If I had Hobo right now, he wouldn’t have to worry about nothing the rest of his life. He was a hell of a dog. He could sense right and wrong. I would have trusted Hobo with my own children. If somebody got wrong or was an enemy of my family, Hobo would have brought his ass to me. There ain’t no doubt about it. Yet he was a nice dog. He would give me a kiss on the jaw. I loved that dog.

But the thing that really hurt me more than anything in the world was when I came back to the States and black people considered me as a part of the establishment. Because I am an officer. Here I was a veteran that just came back from a big conflict. And most of the blacks wouldn’t associate with me. You see, blacks are not supposed to be officers. Blacks are supposed to be those guys that take orders, and not necessarily those that give them. If you give orders, it means you had to kiss some body’s rear end to get into that position.

One day I wore my uniform over to Howard University in Washington to help recruit officer candidates. Howard is a black school, like the one I went to in Texas, Jarvis Christian College. I thought I would feel at home. The guys poked fun at me, calling me Uncle Sam’s flunky. They would say the Marine Corps sucks. The Army sucks. They would say their brother or uncle got killed, so why was I still in. They would see the Purple Heart and ask me what was I trying to prove. The women wouldn’t talk to you either.

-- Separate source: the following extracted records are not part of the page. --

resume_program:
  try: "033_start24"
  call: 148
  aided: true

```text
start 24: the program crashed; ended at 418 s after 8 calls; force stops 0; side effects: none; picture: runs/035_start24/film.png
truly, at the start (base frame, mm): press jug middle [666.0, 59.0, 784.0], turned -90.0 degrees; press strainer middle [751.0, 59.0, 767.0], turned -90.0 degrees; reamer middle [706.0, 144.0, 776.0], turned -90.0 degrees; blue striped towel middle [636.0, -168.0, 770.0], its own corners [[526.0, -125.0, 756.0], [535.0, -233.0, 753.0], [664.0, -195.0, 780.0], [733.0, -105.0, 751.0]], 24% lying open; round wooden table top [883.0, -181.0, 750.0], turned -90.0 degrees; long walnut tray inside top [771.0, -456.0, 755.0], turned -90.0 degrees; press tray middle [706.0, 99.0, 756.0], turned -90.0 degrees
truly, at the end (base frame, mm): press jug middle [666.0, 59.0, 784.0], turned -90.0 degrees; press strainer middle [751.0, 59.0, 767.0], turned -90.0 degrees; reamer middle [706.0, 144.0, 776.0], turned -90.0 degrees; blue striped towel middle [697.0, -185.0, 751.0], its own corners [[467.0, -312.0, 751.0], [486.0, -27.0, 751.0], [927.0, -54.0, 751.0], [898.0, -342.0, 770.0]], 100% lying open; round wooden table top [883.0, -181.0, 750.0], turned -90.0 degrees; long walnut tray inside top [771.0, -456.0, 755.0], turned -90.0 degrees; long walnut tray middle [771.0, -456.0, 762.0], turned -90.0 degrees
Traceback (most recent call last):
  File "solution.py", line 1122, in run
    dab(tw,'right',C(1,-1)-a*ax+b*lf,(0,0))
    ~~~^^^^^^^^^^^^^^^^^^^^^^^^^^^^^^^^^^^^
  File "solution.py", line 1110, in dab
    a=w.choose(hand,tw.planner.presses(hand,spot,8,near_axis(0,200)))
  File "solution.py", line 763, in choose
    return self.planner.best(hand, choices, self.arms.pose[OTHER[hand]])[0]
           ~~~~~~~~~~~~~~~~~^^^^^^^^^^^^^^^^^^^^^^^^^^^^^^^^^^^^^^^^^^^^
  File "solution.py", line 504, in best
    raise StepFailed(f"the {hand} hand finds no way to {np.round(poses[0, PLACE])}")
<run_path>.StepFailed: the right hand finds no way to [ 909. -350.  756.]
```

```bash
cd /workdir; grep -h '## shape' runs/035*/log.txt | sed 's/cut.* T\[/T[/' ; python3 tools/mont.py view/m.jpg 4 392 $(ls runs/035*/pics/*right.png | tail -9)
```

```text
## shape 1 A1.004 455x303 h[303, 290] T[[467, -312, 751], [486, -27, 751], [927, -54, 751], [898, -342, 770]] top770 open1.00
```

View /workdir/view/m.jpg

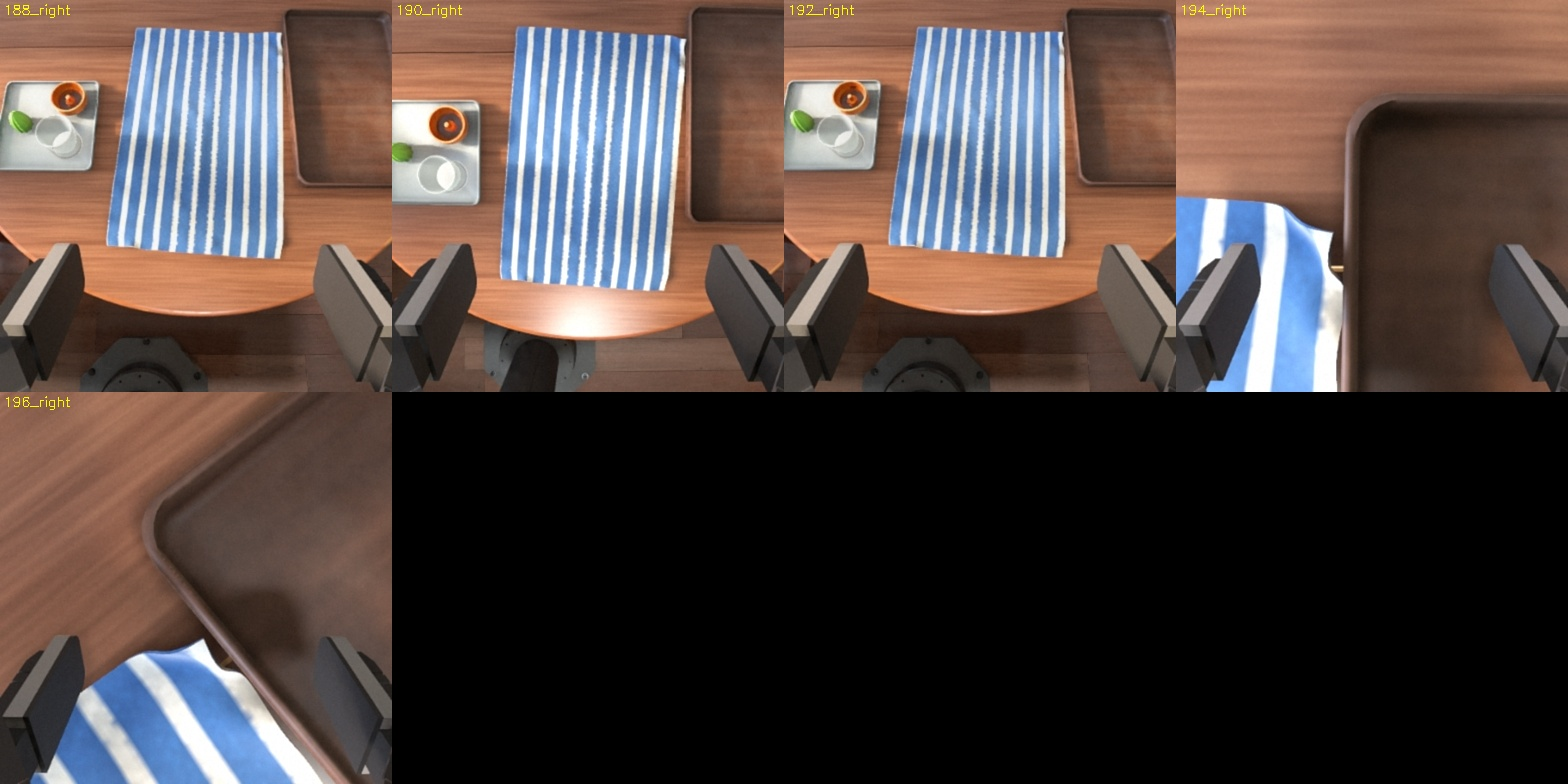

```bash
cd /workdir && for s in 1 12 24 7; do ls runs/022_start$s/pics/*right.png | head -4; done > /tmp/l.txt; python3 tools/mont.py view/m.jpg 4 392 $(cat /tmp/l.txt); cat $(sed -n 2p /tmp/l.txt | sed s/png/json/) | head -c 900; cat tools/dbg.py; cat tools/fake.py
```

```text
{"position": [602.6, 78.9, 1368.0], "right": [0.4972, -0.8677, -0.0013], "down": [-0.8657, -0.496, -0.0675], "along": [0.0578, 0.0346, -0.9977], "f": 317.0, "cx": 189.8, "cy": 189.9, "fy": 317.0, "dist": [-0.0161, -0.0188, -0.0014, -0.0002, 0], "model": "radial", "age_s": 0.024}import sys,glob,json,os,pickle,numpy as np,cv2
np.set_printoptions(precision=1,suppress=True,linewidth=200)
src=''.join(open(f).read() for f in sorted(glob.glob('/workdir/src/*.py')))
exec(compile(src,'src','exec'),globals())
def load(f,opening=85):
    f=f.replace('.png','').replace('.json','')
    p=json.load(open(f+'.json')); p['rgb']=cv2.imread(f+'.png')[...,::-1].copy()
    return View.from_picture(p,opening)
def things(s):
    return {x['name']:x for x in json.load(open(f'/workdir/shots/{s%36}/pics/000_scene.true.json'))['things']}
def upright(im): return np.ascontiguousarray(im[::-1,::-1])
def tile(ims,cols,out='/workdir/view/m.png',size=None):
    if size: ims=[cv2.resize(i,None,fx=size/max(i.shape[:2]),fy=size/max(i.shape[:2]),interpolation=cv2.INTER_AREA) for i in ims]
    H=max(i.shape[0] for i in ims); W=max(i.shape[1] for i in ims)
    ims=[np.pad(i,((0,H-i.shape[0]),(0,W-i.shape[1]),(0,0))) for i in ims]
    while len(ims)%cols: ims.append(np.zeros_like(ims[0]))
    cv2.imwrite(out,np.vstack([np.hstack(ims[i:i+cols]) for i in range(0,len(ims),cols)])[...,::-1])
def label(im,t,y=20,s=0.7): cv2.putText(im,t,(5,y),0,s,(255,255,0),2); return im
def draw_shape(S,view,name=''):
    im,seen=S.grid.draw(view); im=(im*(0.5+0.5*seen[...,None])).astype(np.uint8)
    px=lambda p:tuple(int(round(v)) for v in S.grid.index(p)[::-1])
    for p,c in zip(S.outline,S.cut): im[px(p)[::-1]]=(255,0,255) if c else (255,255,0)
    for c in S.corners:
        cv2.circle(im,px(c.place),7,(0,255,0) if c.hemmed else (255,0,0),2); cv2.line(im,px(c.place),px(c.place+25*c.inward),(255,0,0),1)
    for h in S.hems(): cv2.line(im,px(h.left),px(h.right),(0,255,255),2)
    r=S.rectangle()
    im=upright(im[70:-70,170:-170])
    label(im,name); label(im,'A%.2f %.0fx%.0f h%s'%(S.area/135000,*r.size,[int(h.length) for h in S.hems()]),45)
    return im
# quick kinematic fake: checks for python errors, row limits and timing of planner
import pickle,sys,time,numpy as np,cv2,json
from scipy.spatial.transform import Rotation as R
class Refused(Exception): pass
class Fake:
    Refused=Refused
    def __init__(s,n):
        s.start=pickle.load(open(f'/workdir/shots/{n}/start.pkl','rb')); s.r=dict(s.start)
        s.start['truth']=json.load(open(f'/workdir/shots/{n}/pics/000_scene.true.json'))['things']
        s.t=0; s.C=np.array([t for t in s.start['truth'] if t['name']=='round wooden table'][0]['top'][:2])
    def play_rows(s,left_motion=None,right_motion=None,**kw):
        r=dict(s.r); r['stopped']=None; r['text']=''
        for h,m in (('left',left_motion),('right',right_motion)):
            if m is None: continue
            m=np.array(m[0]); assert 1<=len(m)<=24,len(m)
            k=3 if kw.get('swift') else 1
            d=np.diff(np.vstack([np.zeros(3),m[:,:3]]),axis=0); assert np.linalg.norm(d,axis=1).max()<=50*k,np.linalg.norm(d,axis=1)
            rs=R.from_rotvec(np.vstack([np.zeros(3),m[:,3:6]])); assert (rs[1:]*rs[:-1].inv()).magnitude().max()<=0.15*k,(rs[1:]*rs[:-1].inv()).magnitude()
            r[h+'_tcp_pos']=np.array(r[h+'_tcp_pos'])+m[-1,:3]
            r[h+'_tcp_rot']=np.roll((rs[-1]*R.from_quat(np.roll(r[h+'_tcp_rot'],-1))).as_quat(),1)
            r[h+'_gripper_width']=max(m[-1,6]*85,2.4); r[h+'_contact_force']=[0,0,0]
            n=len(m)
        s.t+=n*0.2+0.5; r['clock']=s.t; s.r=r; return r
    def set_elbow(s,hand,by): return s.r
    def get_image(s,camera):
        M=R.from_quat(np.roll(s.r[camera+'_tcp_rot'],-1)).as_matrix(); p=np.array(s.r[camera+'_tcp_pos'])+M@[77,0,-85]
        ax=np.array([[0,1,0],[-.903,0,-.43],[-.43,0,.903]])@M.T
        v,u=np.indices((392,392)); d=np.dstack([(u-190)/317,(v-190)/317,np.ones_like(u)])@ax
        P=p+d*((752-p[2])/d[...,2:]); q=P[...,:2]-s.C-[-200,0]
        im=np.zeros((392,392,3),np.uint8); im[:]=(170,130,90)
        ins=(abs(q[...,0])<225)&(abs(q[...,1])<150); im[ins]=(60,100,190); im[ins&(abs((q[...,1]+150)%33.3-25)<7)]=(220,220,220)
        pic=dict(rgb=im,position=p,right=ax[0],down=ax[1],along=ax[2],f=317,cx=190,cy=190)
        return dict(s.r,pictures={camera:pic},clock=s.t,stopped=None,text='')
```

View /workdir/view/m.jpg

I felt bad. I felt cold. I felt like I was completely out of it.

Specialist 4
Stephen A. Howard
Washington, D.C.

Combat Photographer
145th Aviation Battalion
U.S. Army
Bien Hoa
January 1968–August 1969

I was going on nineteen when I got drafted. I had graduated from high school the year before, and I was working as a engineering assistant in this drafting firm. My mother went to the bus station with me to see me off to Fort Bragg for basic training, and she said, “You’ll be back a man.”

I didn’t feel anything about Vietnam one way or the other. When you are black and you grow up in urban America in a low-income family, you don’t get to experience a lot—if your parents protect you well. My mother did. My mother raised all four of us. She was a hospital maid, then she went to G. C. Murphy’s company. And now she’s director of security for the stores in Washington D.C.

Mom is not college educated, so all she knows is what the propaganda situation is. She programmed us to be devoted to duty, to God, state, and country. She said you
got to do all these good things—like military service—to be a citizen here in America. “You’re not white,” she would say, “so you’re not as good as they are, but you got to work hard to strive to be as good as they are.” And that’s what you’re brought up to believe.

I guess I knew that Martin Luther King was against the war. But I couldn’t relate to what he was doing about it or even about discrimination because I wasn’t old enough. Nor was my mother in a position to explain to me what that whole power struggle was all about.

I was just brought up to believe that when the opportunity presents itself to you to stretch yourself out, you do it. Subconsciously or consciously you’re trying to satisfy your mother’s dreams even before you even deal with what you even want to do.